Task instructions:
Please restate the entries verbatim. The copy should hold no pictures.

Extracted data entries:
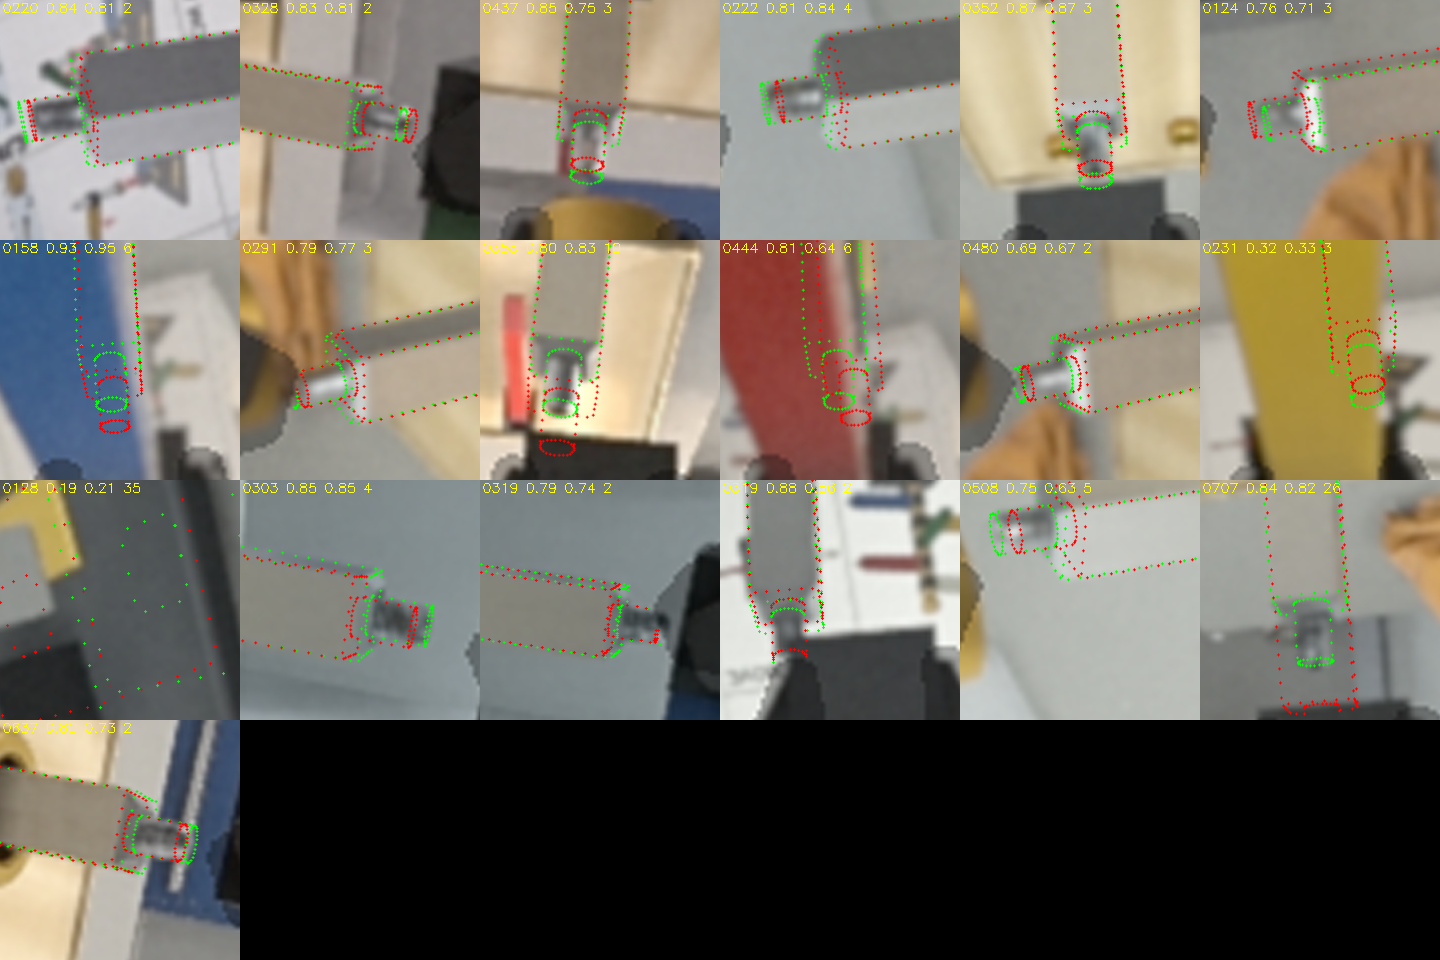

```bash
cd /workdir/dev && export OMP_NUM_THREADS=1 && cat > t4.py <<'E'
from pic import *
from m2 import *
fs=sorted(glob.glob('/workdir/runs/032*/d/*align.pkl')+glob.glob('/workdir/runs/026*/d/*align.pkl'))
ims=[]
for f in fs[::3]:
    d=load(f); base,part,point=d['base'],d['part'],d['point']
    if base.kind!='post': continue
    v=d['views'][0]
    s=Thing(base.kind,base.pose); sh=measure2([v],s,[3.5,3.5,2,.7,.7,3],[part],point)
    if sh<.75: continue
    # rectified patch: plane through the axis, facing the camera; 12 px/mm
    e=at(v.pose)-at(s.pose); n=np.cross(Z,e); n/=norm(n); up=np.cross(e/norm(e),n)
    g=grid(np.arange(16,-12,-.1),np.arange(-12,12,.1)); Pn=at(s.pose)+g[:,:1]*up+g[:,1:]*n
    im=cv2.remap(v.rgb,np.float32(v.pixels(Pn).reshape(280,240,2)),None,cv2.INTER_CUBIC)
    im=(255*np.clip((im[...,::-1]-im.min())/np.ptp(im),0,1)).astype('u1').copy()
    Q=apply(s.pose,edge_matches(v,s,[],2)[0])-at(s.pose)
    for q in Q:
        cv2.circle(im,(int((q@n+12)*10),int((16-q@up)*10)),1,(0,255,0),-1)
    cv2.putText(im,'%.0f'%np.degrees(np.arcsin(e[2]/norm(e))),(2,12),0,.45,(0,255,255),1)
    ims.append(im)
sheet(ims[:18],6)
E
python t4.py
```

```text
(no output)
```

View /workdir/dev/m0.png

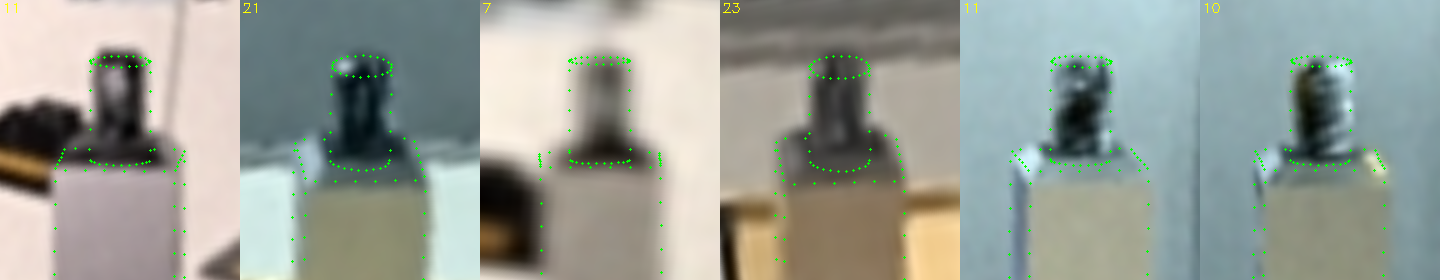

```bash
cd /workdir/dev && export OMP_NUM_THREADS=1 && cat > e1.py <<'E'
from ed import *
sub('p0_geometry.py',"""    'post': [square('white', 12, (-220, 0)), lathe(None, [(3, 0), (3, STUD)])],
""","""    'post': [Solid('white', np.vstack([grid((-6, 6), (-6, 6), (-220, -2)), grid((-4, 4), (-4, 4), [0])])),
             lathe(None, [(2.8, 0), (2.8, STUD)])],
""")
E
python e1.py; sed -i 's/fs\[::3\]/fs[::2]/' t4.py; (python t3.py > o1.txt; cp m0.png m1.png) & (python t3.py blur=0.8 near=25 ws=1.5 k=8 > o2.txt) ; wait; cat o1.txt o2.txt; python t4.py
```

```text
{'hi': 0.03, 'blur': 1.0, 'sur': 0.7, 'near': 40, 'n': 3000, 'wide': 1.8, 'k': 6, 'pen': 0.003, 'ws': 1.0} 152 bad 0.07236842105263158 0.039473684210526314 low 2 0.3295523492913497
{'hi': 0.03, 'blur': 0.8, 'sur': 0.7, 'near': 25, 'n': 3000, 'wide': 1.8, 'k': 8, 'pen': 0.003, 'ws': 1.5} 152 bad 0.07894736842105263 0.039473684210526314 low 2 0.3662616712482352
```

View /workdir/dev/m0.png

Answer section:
```bash
cd /workdir/dev && export OMP_NUM_THREADS=1 && cat > t4.py <<'E'
from pic import *
from m2 import *
fs=sorted(glob.glob('/workdir/runs/032*/d/*align.pkl')+glob.glob('/workdir/runs/026*/d/*align.pkl'))
ims=[]
for f in fs[::3]:
    d=load(f); base,part,point=d['base'],d['part'],d['point']
    if base.kind!='post': continue
    v=d['views'][0]
    s=Thing(base.kind,base.pose); sh=measure2([v],s,[3.5,3.5,2,.7,.7,3],[part],point)
    if sh<.75: continue
    # rectified patch: plane through the axis, facing the camera; 12 px/mm
    e=at(v.pose)-at(s.pose); n=np.cross(Z,e); n/=norm(n); up=np.cross(e/norm(e),n)
    g=grid(np.arange(16,-12,-.1),np.arange(-12,12,.1)); Pn=at(s.pose)+g[:,:1]*up+g[:,1:]*n
    im=cv2.remap(v.rgb,np.float32(v.pixels(Pn).reshape(280,240,2)),None,cv2.INTER_CUBIC)
    im=(255*np.clip((im[...,::-1]-im.min())/np.ptp(im),0,1)).astype('u1').copy()
    Q=apply(s.pose,edge_matches(v,s,[],2)[0])-at(s.pose)
    for q in Q:
        cv2.circle(im,(int((q@n+12)*10),int((16-q@up)*10)),1,(0,255,0),-1)
    cv2.putText(im,'%.0f'%np.degrees(np.arcsin(e[2]/norm(e))),(2,12),0,.45,(0,255,255),1)
    ims.append(im)
sheet(ims[:18],6)
E
python t4.py
```

```text
(no output)
```

View /workdir/dev/m0.png


```bash
cd /workdir/dev && export OMP_NUM_THREADS=1 && cat > e1.py <<'E'
from ed import *
sub('p0_geometry.py',"""    'post': [square('white', 12, (-220, 0)), lathe(None, [(3, 0), (3, STUD)])],
""","""    'post': [Solid('white', np.vstack([grid((-6, 6), (-6, 6), (-220, -2)), grid((-4, 4), (-4, 4), [0])])),
             lathe(None, [(2.8, 0), (2.8, STUD)])],
""")
E
python e1.py; sed -i 's/fs\[::3\]/fs[::2]/' t4.py; (python t3.py > o1.txt; cp m0.png m1.png) & (python t3.py blur=0.8 near=25 ws=1.5 k=8 > o2.txt) ; wait; cat o1.txt o2.txt; python t4.py
```

```text
{'hi': 0.03, 'blur': 1.0, 'sur': 0.7, 'near': 40, 'n': 3000, 'wide': 1.8, 'k': 6, 'pen': 0.003, 'ws': 1.0} 152 bad 0.07236842105263158 0.039473684210526314 low 2 0.3295523492913497
{'hi': 0.03, 'blur': 0.8, 'sur': 0.7, 'near': 25, 'n': 3000, 'wide': 1.8, 'k': 8, 'pen': 0.003, 'ws': 1.5} 152 bad 0.07894736842105263 0.039473684210526314 low 2 0.3662616712482352
```

View /workdir/dev/m0.png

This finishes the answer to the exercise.